Parashat Vayera: Religious School-led Shabbat service



Shabbat Shalom! In this week's Torah portion of Parashat Vayera, both of Abraham's children face near death. His first son, Ishmael, and his mother, Hagar, face dehydration in the desert after Sarah has cast them out of her home. But an angel of God appears to Hagar and assures her that all hope is not lost. Ishmael will also grow up to be a great man and a father of a nation, just as we know was promised of Isaac. "Look up," he tells her, and behold she sees a well of water. Was it there the whole time, a hidden oasis she had overlooked in her weariness and despair? Or had God made it appear with the angel? The great medieval grammarian and Biblical Commentator Rabbi David Kimhi, also known as RaDaK offers both of these possibilities as equally likely options. A few hundred years later, the Italian Rabbi Sforno concludes for us, “God granted her the instinct to look for water in the place where she would find it. She had been blind previously so that her eyes had to be “opened.”
Following this episode with Ishmael, is of course the infamous Binding of Isaac. God tells Abraham to take his precious son, his favored one, to a place that God will show him (familiar words for Abraham). This time however, the place that God will make known to Abraham is not a holy promised land, but rather a mountain on which to sacrifice Isaac.
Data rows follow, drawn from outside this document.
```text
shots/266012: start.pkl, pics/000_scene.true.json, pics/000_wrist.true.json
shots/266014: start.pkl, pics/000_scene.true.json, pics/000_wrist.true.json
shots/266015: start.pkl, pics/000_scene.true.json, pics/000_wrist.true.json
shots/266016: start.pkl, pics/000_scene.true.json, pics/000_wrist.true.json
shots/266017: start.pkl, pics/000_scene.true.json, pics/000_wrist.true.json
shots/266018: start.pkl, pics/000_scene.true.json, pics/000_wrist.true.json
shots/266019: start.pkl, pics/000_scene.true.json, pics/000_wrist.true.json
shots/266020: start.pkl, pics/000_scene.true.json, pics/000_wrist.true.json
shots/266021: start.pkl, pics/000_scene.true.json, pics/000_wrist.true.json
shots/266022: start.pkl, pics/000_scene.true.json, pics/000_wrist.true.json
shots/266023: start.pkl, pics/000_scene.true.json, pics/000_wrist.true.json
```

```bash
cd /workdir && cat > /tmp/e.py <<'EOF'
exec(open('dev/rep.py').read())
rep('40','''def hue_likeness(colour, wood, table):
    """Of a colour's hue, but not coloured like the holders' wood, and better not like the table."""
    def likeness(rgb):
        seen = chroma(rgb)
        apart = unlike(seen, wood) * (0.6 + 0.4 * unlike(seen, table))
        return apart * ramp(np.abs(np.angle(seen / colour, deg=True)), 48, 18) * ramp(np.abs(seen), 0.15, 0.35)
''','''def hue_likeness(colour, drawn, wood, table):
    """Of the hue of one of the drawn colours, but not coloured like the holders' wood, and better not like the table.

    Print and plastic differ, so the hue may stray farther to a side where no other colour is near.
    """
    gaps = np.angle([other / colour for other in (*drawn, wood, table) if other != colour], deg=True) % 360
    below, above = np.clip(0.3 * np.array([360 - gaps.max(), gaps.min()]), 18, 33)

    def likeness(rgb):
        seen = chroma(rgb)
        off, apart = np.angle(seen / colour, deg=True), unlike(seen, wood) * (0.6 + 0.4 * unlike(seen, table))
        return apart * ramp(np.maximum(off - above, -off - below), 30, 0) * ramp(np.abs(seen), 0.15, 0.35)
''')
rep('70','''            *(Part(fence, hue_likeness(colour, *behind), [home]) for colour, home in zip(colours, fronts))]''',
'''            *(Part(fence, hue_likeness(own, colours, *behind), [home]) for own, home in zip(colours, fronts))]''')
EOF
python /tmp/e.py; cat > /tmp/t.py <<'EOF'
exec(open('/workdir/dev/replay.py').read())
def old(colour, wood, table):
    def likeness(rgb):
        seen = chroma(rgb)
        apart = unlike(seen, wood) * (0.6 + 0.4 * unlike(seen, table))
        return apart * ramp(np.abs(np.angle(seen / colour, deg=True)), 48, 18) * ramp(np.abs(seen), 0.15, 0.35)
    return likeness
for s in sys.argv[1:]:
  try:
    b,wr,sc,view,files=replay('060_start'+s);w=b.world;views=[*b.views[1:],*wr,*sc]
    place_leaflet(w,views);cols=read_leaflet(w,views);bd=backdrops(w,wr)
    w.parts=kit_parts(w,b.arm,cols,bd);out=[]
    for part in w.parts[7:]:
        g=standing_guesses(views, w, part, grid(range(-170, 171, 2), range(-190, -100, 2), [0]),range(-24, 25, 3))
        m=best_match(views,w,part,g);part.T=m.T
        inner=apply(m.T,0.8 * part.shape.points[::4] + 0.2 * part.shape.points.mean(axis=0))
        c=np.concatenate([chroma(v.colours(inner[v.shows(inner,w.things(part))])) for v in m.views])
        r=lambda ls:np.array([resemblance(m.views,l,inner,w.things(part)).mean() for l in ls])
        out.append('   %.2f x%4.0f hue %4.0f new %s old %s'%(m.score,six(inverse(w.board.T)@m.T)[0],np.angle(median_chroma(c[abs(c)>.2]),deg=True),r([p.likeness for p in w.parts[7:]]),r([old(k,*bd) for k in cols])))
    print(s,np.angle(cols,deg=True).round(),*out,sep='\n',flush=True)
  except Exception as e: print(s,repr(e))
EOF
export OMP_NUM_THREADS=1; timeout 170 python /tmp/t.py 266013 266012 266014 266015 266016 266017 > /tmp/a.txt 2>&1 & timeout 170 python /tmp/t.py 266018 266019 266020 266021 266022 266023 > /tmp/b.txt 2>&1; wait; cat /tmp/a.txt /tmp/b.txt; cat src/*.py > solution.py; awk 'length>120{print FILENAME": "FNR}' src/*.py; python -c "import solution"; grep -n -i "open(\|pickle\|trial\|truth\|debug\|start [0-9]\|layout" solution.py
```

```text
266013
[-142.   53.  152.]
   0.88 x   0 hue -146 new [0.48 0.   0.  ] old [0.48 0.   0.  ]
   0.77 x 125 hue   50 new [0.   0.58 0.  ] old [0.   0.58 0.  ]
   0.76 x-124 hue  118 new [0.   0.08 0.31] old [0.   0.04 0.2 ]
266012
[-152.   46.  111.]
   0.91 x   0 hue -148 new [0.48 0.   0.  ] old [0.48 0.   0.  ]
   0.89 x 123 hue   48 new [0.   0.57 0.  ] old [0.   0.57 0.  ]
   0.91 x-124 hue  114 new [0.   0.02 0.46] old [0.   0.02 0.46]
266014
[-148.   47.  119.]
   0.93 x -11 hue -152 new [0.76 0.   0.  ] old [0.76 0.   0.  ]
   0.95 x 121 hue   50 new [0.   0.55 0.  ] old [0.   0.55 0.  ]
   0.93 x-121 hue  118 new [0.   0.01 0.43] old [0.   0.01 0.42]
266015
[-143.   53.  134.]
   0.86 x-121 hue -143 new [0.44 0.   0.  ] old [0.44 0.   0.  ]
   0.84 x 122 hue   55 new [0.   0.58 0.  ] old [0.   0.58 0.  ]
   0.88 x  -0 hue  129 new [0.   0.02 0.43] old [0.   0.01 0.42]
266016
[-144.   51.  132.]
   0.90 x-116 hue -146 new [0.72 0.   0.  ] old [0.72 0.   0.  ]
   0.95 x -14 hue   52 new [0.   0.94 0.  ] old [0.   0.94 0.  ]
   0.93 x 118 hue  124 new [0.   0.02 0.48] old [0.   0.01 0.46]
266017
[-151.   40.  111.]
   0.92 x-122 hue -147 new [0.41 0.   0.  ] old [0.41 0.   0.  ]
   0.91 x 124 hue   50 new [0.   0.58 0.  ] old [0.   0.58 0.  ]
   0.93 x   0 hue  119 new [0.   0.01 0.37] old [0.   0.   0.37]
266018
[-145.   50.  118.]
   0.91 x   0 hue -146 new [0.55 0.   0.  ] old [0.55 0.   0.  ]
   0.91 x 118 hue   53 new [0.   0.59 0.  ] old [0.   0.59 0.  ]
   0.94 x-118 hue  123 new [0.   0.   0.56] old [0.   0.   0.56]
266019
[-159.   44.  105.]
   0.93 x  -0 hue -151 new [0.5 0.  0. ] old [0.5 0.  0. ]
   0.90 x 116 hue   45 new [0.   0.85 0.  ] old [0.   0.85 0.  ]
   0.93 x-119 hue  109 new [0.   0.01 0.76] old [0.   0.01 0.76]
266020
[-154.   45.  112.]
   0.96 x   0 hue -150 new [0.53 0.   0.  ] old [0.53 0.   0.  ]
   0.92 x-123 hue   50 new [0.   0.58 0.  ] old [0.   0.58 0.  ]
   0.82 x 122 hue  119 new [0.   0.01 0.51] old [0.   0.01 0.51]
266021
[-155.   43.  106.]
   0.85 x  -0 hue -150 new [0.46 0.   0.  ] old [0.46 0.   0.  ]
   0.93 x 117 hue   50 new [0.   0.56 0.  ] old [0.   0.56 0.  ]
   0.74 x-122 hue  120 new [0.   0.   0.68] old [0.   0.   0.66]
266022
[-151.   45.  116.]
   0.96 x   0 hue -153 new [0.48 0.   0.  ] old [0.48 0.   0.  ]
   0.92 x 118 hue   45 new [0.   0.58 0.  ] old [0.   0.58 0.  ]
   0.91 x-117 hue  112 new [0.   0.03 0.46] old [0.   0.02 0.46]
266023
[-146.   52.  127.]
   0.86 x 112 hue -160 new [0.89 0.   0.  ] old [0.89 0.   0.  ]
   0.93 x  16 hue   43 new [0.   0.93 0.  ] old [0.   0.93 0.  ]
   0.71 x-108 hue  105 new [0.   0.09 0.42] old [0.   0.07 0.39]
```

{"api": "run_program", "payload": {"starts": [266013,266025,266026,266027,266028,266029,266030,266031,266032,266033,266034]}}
Once there, an angel of the Lord appears just in time to save Isaac. Is this the same angel who appeared to Hagar just as she was giving up hope for survival of her son? Is this the guardian angel of children in distress? The Talmudic gladiator-turned-sage Reish Lakish claimed that names and personalities of angels came back with the exiled Jews from Babylonia, and that there’s no reason to assume identities of these “messengers of the Lord” that the Torah speaks of.
In any case, whoever the angels were in each of those scenarios, it is clear they were sent by God to interfere before these children of Abraham could end up dead. And it is clear why to those who study Torah. Although the circumstances for their near-death experiences seem to be set up by Divine intervention in Abraham’s life and we might question why they were all in such predicaments in the first place, we do know that the promises to Abraham cannot be carried out without them. Abraham’s future is destined through his children, just like the children of this community are our future.
So, as we honor the learning of our Religious School tonight, and we honor a student becoming a Bar Mitzvah, a new adult in our community, we also recommit ourselves as adults, teachers, parents, and leaders of this community, to do everything we can to look out for the children, our own and others. We promise to protect them from harm, to teach them ways of Torah, and to celebrate all their successes, together.
May we see our youth grow wise, our community grow strong, and our future be as bright as those same stars that Abraham’s descendants are promised to emulate. Amen and Shabbat Shalom.